歌野晶午『安達ヶ原の鬼密室』

ああん、もう、歌野晶午って奴は!大好きだよ。全く。どうしようもない。どうしてこんなに……。この人は『葉桜の季節に君を想うということ』を読んで以来僕の中の萌え作家ランキング(1位は石崎幸二でよっぽどのことがない限り不動)をぐんぐん急上昇していってたのだけど、これでダメ押しされた気分に。もう歌野萌え!って言うしかないじゃないか。どうしてくれるんだよ。ほんとに……。

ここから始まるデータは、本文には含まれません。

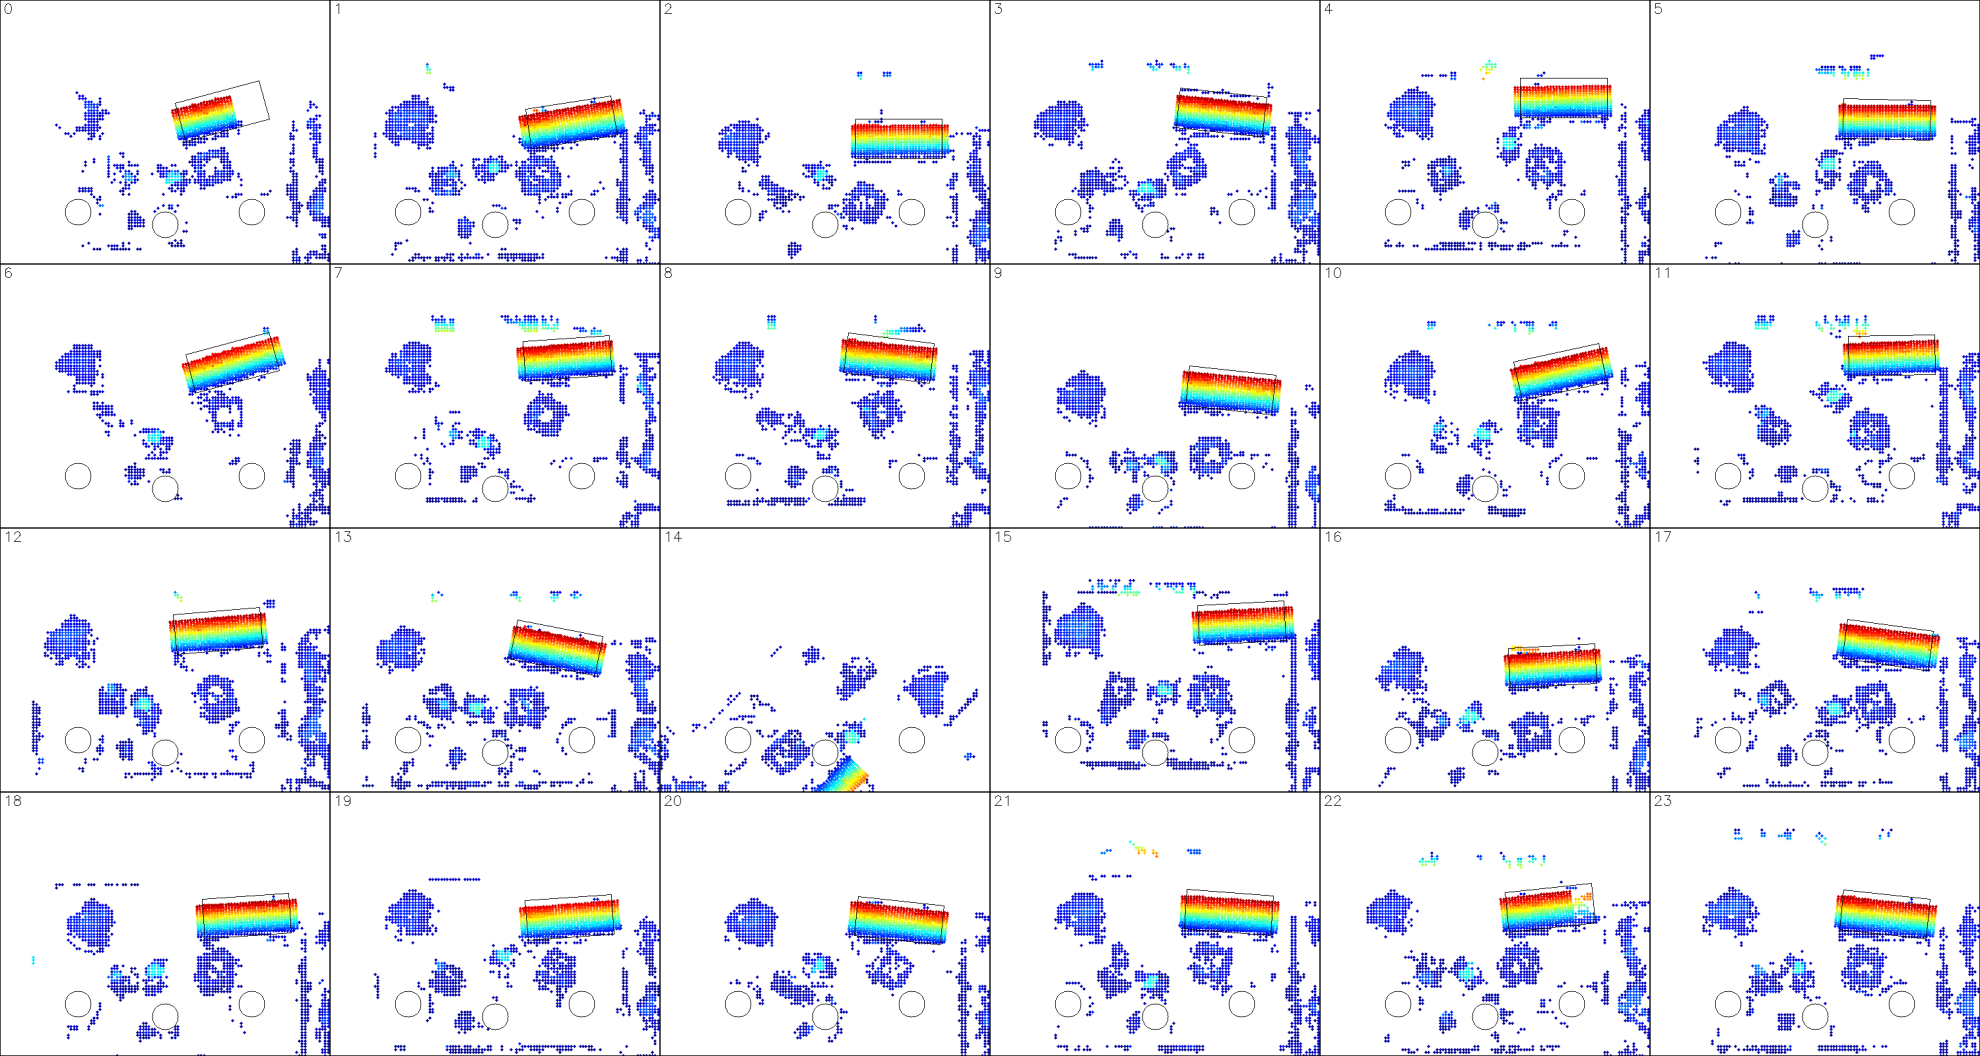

とにかくこの長編だか連作集だかオムニバスだかよくわからんミステリに盛り込まれている試みのなんと無邪気さを感じさせることか!実験的なことをやっていると言っても山口雅也みたいな嫌味ったらしさもないし、柄刀一みたいに真面目すぎたりもしないし(あれはあれで好きなのだが)、これに萌えないでどうするよ。ミステリが好きってこういうこと(こういう作品を書いてしまうこと)だと僕は思うんだけどなあ。こないだの『たったひとつの』とかもそうだったけど。もうこの無邪気さ、あるいはある種の稚気だけでもう満腹。なのでこの趣向ゆえにネタが早い段階で読めやすいとかそんなことはもうどーでもいいの。ひたすらに作者の思惑に萌えるばかりですー。あ、萌えと言えば二番目のお話、「The Ripper with Edouard」のビルに萌えたなあ。歌野の書くキャラってけっこう僕のツボをついてくるもんだから。全く憎らしい。
で、一つ気になったのだけど、最後に出てくる“ひげのおにいさん”って信濃譲二だよな、きっと。こういう遊び心も好き。